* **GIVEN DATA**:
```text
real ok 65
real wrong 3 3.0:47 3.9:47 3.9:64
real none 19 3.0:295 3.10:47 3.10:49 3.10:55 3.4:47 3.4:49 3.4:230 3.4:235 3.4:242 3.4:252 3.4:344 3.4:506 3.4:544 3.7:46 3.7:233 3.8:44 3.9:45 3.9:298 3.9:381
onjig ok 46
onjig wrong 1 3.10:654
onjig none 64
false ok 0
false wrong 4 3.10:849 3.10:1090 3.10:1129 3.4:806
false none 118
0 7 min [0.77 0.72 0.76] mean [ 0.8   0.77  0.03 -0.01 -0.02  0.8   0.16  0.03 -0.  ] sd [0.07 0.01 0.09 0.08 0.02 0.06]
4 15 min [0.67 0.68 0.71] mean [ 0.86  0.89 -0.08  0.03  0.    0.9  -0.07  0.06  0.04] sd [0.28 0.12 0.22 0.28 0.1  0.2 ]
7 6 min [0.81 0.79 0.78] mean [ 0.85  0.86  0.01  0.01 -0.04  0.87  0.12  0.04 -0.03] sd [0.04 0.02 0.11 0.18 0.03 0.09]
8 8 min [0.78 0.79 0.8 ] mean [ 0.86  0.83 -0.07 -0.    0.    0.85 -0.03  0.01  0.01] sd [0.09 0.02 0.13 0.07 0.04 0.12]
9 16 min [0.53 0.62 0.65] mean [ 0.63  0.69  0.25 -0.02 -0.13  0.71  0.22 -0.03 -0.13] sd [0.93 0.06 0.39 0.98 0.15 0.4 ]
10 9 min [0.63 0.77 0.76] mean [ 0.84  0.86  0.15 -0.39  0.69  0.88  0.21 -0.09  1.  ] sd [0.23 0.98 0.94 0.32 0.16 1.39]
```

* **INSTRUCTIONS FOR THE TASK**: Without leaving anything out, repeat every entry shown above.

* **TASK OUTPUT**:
```text
real ok 65
real wrong 3 3.0:47 3.9:47 3.9:64
real none 19 3.0:295 3.10:47 3.10:49 3.10:55 3.4:47 3.4:49 3.4:230 3.4:235 3.4:242 3.4:252 3.4:344 3.4:506 3.4:544 3.7:46 3.7:233 3.8:44 3.9:45 3.9:298 3.9:381
onjig ok 46
onjig wrong 1 3.10:654
onjig none 64
false ok 0
false wrong 4 3.10:849 3.10:1090 3.10:1129 3.4:806
false none 118
0 7 min [0.77 0.72 0.76] mean [ 0.8   0.77  0.03 -0.01 -0.02  0.8   0.16  0.03 -0.  ] sd [0.07 0.01 0.09 0.08 0.02 0.06]
4 15 min [0.67 0.68 0.71] mean [ 0.86  0.89 -0.08  0.03  0.    0.9  -0.07  0.06  0.04] sd [0.28 0.12 0.22 0.28 0.1  0.2 ]
7 6 min [0.81 0.79 0.78] mean [ 0.85  0.86  0.01  0.01 -0.04  0.87  0.12  0.04 -0.03] sd [0.04 0.02 0.11 0.18 0.03 0.09]
8 8 min [0.78 0.79 0.8 ] mean [ 0.86  0.83 -0.07 -0.    0.    0.85 -0.03  0.01  0.01] sd [0.09 0.02 0.13 0.07 0.04 0.12]
9 16 min [0.53 0.62 0.65] mean [ 0.63  0.69  0.25 -0.02 -0.13  0.71  0.22 -0.03 -0.13] sd [0.93 0.06 0.39 0.98 0.15 0.4 ]
10 9 min [0.63 0.77 0.76] mean [ 0.84  0.86  0.15 -0.39  0.69  0.88  0.21 -0.09  1.  ] sd [0.23 0.98 0.94 0.32 0.16 1.39]
```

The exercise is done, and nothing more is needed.